Тем временем дед Хасян снова оказался на войне: теперь он воевал с белофиннами. Финская война длилась всю зиму 40 года. Когда-то в детстве он рассказывал мне об этом, но, к сожалению, я почти ничего не запомнил, кроме его слов о том, что стояли крепкие морозы. А ещё – что финские солдаты были очень мужественными и достойными противниками, которые крепко сражались, но никогда не позволяли себе той подлости, на какую оказались способны немецкие фашисты, особенно эсэсовцы. Сейчас я понимаю, что даже в те времена взгляд моего деда на окружающую политическую действительность оставался непредвзятым. Белое чёрным так же как и чёрное белым он никогда не называл.
В Ленинграде проживала не только его семья, но и семьи его сестер – Зяйнаб-апы и Мярзии-апы. Перед самой войной прабабушка Халимя вдруг собралась и выехала из города на Неве, заявив, что вот-вот начнется война и что в Ленинграде оставаться опасно. Она – единственная из семьи, кто не попал в блокадное окружение…
Часть четвертая. Начало войны
Федора не брали в действующую армию по возрасту – 17 лет, возраст непризывной. Но он нашел выход: война сама приближалась к дому, вражеское кольцо вокруг Ленинграда сжималось с каждым днём, и Ханяфи ушел добровольцем в партизанский отряд. Он участвовал в самых рискованных операциях: о пулеметном расчете, уничтожившем несколько сотен фашистов, писала в 1942 году «Ленинградская правда», одним из двоих в этом расчете упоминался партизан Фёдор Улубиков. Однажды, отряд попал в сложную ситуацию: фашисты обложили лес постами, кончились продукты, начался голод, бойцы слабели на глазах. Федор с товарищем ушел в разведку, им удалось не только миновать немецкие посты, но и выследить вражеский продуктовый обоз, распугать охранников выстрелами и гранатой, создав впечатление, что партизан вокруг много. На самом деле, если бы немцы догадались, что перед ними всего пара партизан, исход боя однозначно был бы иным. Но в результате всё кончилось благополучно: отряд был выведен из окружения, а бойцы спасены от голодной смерти.
И таких операций с участием моего дяди было много. На фотографии военного времени я вижу его с двумя боевыми медалями на груди…
Недавно в обобщенном банке данных «Мемориал» я нашел архивную запись о судьбе брата моего деда Мирза-джона-абзи: «Номер записи 1858411, Улубеков Мирза Юсупович, год рождения 1912, место призыва Красногвардейский РВК, Ленинградская обл., место службы 122 Танковая Бригада, воинское звание ст. сержант командир отделения, дата выбытия 29.11.1941, причина – пропал без вести в районе Твердово…» Он не пропал без вести поздней осенью 1941 года. Уже после войны мой дед искал его следы на земле, а нашел – его племянника, родного сына брата Мирзаджона, о существовании которого мой дед ничего ранее не знал.

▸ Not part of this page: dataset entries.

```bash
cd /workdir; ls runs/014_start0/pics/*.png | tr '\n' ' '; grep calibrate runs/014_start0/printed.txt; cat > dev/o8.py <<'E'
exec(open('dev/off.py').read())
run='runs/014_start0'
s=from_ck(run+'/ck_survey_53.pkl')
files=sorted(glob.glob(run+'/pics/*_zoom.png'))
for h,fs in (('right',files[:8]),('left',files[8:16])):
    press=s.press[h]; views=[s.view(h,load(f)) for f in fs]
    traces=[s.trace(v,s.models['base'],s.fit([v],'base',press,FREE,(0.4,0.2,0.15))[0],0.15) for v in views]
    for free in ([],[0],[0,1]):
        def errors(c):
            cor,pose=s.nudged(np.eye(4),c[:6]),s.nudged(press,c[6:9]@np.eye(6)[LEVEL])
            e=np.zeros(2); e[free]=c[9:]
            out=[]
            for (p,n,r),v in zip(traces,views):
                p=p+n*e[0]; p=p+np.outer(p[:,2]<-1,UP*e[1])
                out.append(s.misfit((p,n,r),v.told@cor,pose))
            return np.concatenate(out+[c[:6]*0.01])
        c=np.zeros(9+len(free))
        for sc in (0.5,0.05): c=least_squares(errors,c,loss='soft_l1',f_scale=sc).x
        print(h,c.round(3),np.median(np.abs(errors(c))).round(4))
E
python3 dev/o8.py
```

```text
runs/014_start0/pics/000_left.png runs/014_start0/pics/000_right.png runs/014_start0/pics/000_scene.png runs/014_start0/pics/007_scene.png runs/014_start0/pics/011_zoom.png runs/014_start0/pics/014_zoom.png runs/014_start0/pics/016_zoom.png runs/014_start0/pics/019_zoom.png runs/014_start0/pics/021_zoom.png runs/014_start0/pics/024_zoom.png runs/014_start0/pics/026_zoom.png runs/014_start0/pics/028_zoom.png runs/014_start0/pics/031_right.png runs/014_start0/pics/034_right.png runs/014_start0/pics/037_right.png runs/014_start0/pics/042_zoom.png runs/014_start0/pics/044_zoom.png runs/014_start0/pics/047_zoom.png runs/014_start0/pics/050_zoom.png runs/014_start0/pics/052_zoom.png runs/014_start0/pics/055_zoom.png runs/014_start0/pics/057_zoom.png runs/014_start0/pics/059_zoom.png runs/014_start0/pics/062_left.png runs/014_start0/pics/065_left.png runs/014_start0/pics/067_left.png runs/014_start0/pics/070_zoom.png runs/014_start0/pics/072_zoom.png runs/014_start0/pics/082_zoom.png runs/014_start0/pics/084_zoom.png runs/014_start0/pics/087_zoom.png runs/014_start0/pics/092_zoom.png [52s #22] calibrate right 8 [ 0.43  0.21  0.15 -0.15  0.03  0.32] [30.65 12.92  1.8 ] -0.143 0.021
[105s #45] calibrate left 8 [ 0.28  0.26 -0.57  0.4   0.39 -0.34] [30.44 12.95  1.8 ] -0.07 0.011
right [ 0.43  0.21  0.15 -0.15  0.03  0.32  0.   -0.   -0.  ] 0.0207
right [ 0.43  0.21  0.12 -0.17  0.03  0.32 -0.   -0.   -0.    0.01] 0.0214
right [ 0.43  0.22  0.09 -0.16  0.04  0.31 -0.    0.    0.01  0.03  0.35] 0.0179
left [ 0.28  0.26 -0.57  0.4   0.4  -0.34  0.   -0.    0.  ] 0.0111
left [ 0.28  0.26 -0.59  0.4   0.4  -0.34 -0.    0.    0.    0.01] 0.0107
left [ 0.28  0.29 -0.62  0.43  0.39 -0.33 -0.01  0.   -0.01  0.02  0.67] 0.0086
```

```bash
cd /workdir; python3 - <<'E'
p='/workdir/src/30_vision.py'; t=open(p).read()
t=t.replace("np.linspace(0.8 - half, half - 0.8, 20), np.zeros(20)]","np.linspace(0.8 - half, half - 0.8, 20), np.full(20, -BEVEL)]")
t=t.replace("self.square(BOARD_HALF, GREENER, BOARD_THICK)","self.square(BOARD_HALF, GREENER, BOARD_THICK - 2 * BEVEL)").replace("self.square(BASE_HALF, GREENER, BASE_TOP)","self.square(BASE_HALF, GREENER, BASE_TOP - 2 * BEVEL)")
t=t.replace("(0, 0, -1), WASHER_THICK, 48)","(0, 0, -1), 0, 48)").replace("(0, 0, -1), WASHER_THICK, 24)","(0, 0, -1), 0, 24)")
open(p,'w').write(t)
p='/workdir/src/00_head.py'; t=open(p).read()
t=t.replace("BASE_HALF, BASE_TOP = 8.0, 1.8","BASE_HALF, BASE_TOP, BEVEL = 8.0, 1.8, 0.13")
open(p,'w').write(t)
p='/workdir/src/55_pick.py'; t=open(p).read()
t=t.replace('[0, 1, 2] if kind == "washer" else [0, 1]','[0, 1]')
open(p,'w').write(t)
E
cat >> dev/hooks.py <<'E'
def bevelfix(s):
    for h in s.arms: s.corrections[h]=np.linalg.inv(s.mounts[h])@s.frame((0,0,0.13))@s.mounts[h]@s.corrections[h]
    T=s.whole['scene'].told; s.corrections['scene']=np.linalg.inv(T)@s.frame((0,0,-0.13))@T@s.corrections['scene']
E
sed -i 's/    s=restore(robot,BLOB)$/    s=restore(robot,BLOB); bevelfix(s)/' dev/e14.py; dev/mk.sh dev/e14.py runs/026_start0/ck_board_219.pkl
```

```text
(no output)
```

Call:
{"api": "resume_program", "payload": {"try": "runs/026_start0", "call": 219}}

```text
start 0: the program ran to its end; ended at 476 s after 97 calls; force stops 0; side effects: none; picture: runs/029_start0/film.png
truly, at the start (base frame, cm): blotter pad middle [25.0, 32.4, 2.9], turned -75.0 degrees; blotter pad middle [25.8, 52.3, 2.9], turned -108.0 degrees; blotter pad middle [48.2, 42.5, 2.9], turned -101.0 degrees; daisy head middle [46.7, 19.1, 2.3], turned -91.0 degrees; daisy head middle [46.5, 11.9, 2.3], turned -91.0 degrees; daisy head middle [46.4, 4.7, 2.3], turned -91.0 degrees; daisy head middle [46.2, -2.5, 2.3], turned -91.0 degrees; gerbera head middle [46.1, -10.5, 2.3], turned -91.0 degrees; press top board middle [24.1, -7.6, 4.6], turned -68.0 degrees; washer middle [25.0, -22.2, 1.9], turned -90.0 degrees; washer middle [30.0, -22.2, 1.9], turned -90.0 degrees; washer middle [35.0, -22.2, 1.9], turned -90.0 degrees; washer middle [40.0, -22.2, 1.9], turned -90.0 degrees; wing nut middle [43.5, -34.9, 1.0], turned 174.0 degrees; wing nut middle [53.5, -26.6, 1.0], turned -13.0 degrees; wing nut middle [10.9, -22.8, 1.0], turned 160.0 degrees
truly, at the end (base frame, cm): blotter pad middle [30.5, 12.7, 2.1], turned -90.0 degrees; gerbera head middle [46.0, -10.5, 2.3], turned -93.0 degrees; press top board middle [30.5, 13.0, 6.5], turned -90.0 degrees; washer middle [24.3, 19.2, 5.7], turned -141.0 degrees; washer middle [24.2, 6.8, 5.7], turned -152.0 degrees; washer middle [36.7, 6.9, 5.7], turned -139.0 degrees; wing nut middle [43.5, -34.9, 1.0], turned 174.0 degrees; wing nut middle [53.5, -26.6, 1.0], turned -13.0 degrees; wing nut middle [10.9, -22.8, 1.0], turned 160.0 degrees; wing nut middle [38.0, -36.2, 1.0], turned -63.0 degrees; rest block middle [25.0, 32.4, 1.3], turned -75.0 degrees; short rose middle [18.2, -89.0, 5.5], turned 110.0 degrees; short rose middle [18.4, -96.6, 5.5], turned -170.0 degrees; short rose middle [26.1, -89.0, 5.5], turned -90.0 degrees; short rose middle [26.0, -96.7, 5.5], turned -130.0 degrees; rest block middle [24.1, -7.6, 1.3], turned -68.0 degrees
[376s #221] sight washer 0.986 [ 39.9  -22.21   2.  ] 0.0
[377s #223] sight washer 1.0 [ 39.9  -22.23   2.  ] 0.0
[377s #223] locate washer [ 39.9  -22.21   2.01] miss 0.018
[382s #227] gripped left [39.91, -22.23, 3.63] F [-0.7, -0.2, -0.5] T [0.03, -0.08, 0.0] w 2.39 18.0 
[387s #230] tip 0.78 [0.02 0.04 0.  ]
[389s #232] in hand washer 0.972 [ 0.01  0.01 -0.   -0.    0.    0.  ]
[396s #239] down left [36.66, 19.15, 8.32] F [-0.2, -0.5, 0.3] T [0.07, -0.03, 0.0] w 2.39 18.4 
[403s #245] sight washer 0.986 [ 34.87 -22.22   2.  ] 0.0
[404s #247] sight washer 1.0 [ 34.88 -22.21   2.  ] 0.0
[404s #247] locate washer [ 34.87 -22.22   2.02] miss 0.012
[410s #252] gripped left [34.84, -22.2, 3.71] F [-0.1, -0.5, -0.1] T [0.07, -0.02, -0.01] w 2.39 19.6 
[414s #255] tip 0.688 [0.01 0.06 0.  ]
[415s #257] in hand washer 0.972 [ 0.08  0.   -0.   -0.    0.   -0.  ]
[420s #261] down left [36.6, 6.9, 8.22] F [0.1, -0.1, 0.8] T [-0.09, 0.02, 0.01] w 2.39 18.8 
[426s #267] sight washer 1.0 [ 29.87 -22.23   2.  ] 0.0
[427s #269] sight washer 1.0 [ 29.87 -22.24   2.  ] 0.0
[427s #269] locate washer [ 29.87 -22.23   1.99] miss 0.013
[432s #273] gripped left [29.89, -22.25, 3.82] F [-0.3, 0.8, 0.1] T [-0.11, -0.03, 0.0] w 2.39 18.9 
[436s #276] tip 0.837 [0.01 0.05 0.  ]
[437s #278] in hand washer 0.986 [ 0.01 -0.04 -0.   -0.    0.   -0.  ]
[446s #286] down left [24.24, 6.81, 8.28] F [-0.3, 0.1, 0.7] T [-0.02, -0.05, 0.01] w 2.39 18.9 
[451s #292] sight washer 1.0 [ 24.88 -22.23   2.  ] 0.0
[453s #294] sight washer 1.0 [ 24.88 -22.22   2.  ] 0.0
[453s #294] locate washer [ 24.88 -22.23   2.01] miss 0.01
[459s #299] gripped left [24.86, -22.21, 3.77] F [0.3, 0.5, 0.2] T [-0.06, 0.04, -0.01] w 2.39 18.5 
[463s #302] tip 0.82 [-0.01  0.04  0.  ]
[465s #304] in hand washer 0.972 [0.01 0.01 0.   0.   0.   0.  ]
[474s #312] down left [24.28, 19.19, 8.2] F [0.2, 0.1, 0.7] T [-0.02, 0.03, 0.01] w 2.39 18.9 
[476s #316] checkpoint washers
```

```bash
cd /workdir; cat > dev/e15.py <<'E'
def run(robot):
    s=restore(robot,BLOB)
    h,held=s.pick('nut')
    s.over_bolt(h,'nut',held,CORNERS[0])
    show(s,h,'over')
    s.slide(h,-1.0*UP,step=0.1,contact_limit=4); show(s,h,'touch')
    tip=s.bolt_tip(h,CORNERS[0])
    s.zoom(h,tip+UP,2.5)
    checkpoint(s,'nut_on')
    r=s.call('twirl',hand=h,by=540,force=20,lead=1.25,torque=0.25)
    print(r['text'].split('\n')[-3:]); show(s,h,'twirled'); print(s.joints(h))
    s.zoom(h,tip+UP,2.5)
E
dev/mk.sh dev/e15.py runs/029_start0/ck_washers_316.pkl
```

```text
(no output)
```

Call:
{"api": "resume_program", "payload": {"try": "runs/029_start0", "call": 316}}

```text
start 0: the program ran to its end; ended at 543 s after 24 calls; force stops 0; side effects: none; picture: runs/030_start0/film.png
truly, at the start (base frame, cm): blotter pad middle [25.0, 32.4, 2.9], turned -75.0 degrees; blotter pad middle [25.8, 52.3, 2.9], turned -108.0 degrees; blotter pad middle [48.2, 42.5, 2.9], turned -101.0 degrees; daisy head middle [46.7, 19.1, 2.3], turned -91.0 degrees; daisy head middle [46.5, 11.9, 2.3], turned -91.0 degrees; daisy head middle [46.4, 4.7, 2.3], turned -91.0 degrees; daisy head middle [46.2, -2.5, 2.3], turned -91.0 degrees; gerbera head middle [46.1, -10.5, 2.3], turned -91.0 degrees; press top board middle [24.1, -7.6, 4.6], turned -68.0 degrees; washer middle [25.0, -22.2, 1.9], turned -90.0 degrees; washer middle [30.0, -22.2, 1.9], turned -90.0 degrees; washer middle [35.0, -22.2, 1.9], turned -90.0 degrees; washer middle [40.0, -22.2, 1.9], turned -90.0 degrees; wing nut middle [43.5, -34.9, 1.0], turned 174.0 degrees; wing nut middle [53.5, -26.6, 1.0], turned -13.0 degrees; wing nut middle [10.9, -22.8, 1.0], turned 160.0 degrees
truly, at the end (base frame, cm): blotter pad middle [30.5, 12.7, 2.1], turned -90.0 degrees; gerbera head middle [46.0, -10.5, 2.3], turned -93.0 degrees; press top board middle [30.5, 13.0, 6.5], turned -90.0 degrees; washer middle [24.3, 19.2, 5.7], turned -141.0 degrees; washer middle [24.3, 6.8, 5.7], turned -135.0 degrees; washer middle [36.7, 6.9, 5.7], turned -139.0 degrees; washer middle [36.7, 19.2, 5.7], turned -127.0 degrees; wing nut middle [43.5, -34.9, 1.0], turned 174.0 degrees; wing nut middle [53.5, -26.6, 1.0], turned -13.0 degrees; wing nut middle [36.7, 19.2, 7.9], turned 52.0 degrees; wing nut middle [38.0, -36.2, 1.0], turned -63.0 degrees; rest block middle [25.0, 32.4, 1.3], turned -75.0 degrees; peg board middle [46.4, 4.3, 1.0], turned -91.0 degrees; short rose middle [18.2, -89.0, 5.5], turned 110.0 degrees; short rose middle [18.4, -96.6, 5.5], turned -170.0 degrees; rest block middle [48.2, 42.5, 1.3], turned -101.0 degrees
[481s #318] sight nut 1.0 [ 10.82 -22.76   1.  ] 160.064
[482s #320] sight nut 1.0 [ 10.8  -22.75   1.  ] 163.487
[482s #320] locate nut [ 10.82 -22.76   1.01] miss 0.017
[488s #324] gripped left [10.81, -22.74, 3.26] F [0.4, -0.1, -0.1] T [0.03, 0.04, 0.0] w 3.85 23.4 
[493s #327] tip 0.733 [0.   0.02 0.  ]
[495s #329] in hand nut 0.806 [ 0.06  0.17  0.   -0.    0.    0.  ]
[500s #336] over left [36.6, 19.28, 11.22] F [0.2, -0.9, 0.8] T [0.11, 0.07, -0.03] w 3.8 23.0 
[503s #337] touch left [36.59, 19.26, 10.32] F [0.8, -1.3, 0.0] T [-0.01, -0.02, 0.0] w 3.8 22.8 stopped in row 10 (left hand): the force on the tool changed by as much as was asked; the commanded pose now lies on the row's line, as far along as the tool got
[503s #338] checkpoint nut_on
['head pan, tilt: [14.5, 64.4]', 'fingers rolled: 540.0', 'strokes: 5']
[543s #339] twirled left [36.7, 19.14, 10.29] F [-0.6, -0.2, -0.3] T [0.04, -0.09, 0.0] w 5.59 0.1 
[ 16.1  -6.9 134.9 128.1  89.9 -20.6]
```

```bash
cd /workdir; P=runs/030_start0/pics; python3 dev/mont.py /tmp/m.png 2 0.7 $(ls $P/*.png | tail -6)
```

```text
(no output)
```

Зифрид (или Зигфрид?), такое имя носил сын Мирзаджона, рассказал, что родился он в Даугавпилсе (Латвия), что его отца и мать расстреляли фашисты, а его, плачущего грудного младенца, не стали добивать, сказали: «И так подохнет». Но ребенок не умер, его подобрала и вырастила многодетная мать, простая прибалтийская женщина. Командир отделения Улубеков скорее всего попал в плен и был отправлен в Даугавпилс, где находился лагерь военнопленных.